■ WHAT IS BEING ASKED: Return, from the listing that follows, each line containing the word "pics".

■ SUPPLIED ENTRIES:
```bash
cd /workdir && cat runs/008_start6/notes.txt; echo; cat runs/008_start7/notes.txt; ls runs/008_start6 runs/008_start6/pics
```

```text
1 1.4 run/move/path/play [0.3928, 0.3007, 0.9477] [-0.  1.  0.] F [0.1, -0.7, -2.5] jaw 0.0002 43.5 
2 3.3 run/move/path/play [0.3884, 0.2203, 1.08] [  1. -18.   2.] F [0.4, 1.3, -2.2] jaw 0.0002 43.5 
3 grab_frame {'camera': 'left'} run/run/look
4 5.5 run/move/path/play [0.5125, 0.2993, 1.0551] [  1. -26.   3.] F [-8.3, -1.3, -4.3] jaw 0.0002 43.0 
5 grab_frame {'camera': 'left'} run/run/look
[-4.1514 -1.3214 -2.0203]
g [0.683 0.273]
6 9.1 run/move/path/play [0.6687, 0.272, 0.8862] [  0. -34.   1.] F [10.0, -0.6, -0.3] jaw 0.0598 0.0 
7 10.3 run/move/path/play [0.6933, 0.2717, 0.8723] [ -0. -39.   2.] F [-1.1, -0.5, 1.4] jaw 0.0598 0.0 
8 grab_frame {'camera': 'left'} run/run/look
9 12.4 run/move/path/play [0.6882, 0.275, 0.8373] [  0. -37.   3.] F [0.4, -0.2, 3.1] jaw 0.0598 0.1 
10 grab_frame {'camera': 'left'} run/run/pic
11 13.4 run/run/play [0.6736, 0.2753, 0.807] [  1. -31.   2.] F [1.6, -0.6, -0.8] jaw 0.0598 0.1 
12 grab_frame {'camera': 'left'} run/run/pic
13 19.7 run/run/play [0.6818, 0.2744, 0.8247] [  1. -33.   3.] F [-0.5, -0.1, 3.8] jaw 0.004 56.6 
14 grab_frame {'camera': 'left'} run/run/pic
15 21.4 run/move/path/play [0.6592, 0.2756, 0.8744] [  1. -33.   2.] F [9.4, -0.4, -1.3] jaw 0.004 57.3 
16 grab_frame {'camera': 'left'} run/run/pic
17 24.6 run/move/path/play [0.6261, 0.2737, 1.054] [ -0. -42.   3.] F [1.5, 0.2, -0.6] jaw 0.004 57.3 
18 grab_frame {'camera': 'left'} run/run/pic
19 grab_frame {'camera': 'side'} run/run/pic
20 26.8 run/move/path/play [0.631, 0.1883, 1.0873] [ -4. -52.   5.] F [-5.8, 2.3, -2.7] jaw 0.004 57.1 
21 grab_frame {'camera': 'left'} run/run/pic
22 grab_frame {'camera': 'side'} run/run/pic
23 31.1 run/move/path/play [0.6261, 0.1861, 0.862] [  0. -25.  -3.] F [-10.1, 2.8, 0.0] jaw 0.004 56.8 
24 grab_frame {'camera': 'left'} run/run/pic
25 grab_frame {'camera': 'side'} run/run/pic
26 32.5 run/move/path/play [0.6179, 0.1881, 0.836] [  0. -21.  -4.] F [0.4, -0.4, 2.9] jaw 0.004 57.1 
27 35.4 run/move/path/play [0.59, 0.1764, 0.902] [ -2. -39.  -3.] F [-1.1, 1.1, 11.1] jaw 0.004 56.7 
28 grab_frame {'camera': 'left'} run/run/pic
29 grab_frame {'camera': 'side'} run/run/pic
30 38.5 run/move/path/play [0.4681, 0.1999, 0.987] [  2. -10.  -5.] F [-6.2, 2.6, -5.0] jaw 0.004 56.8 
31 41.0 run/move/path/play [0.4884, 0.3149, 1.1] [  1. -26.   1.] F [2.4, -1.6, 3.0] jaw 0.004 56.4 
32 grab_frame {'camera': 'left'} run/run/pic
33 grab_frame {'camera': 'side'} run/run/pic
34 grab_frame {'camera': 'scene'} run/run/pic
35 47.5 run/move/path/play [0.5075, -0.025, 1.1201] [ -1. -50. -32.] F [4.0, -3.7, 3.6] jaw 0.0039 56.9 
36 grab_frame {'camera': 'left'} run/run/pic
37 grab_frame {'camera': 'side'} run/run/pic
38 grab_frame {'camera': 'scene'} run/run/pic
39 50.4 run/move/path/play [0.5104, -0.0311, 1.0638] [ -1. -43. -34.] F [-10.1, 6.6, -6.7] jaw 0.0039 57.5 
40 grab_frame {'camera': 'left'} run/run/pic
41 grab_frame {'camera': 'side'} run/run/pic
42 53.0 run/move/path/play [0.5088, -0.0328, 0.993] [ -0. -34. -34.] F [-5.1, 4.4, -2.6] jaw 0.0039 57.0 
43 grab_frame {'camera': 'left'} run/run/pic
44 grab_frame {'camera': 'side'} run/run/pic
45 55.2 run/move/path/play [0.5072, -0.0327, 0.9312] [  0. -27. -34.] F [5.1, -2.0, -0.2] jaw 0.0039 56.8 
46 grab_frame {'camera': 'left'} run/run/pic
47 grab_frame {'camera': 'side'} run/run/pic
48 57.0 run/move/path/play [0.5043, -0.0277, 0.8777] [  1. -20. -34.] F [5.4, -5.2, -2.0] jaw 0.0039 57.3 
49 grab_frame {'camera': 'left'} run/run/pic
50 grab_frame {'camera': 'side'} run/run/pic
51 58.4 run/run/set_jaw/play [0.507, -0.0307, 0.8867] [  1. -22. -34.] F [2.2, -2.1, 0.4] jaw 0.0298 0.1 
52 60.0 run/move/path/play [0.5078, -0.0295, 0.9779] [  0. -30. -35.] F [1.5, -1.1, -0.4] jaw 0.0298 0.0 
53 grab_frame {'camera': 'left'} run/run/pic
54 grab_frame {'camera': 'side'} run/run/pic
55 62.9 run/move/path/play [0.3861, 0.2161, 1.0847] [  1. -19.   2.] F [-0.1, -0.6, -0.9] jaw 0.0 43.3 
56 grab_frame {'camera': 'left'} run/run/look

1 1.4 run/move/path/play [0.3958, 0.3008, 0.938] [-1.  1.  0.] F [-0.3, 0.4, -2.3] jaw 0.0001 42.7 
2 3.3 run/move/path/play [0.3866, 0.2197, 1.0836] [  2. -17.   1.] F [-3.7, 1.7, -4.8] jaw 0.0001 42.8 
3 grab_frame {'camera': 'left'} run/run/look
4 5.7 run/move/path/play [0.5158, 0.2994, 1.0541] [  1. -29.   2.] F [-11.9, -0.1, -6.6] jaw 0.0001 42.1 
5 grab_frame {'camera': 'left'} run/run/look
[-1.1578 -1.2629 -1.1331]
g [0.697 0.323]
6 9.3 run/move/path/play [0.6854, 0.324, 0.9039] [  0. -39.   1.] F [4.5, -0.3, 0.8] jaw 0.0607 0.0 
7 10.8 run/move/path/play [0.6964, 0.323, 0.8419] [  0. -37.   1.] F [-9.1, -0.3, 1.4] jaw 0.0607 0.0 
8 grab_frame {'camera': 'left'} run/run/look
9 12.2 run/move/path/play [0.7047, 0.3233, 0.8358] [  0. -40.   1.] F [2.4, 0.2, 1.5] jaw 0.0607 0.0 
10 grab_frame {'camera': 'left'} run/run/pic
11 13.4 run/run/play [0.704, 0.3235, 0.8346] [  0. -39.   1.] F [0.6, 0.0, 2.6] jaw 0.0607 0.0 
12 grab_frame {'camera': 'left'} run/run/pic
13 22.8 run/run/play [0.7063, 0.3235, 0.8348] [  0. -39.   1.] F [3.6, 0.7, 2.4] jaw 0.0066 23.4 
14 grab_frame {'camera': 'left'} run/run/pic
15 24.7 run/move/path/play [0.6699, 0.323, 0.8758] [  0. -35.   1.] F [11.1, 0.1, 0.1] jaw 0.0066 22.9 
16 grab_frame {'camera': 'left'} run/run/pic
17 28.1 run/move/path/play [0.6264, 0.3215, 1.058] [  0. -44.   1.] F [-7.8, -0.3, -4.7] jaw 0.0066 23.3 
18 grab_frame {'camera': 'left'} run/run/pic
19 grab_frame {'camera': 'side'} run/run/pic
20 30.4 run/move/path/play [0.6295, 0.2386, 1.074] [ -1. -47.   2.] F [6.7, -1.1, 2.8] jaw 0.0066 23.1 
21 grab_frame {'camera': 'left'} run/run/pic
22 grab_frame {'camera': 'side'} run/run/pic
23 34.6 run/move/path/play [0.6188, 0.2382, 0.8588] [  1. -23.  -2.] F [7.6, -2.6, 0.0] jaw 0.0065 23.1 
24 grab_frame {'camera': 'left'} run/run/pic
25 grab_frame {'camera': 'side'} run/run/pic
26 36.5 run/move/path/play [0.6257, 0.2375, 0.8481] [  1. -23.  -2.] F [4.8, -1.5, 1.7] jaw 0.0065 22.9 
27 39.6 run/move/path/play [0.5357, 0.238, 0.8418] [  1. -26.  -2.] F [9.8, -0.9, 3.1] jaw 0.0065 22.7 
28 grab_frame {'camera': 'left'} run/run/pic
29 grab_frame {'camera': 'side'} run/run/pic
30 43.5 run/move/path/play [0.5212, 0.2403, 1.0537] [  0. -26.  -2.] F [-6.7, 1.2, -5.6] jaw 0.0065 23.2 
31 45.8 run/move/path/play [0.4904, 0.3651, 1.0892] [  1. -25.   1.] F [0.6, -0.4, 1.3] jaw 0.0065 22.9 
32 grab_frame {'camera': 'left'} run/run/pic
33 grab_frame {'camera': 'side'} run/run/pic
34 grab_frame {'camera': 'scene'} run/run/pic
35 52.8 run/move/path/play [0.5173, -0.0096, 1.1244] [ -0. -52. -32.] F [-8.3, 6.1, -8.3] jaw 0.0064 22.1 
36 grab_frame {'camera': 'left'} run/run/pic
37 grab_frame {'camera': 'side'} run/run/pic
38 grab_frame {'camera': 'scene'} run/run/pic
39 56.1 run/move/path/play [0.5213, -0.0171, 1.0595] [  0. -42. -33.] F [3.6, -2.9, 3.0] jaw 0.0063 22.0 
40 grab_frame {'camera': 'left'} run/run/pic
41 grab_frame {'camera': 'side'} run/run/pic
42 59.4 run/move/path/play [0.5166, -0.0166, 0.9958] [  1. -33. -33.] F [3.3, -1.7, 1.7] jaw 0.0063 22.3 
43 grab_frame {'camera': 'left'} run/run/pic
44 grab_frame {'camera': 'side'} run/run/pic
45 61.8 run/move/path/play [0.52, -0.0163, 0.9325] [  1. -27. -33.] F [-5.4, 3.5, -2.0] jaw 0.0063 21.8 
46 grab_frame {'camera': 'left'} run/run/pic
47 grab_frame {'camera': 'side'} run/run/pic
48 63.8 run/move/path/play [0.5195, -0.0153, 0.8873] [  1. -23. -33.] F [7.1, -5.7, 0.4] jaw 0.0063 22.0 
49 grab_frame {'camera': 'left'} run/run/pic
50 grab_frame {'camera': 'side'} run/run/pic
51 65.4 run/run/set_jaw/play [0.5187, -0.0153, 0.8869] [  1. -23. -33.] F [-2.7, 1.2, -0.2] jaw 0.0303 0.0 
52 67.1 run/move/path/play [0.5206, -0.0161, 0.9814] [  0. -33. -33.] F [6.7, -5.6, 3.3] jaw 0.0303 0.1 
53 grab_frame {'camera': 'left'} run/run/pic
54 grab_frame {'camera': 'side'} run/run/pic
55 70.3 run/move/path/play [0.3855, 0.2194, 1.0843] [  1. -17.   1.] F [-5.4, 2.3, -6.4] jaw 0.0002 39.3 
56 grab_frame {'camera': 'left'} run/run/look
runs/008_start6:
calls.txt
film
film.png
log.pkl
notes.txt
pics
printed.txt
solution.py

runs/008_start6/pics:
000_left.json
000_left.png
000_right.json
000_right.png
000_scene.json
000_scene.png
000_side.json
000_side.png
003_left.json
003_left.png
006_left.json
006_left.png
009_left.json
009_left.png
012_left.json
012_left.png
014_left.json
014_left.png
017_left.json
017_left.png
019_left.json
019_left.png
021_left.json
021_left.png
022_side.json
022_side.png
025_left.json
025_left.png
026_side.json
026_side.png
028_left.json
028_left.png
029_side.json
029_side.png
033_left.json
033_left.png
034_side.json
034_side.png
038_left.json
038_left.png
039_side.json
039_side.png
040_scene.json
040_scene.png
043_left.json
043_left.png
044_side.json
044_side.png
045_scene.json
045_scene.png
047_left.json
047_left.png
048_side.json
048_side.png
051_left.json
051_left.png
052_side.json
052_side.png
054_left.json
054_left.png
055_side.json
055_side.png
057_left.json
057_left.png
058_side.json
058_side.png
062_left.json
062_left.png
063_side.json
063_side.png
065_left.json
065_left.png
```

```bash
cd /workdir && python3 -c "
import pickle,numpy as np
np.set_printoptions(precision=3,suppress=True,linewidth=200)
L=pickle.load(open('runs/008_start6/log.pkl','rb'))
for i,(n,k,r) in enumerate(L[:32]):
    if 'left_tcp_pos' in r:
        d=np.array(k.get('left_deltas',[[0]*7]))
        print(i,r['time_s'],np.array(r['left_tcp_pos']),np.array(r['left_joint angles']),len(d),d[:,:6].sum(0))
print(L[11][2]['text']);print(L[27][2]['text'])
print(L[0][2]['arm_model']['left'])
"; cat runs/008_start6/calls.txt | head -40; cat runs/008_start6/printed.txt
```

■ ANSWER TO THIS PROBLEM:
cd /workdir && cat runs/008_start6/notes.txt; echo; cat runs/008_start7/notes.txt; ls runs/008_start6 runs/008_start6/pics
pics
runs/008_start6/pics:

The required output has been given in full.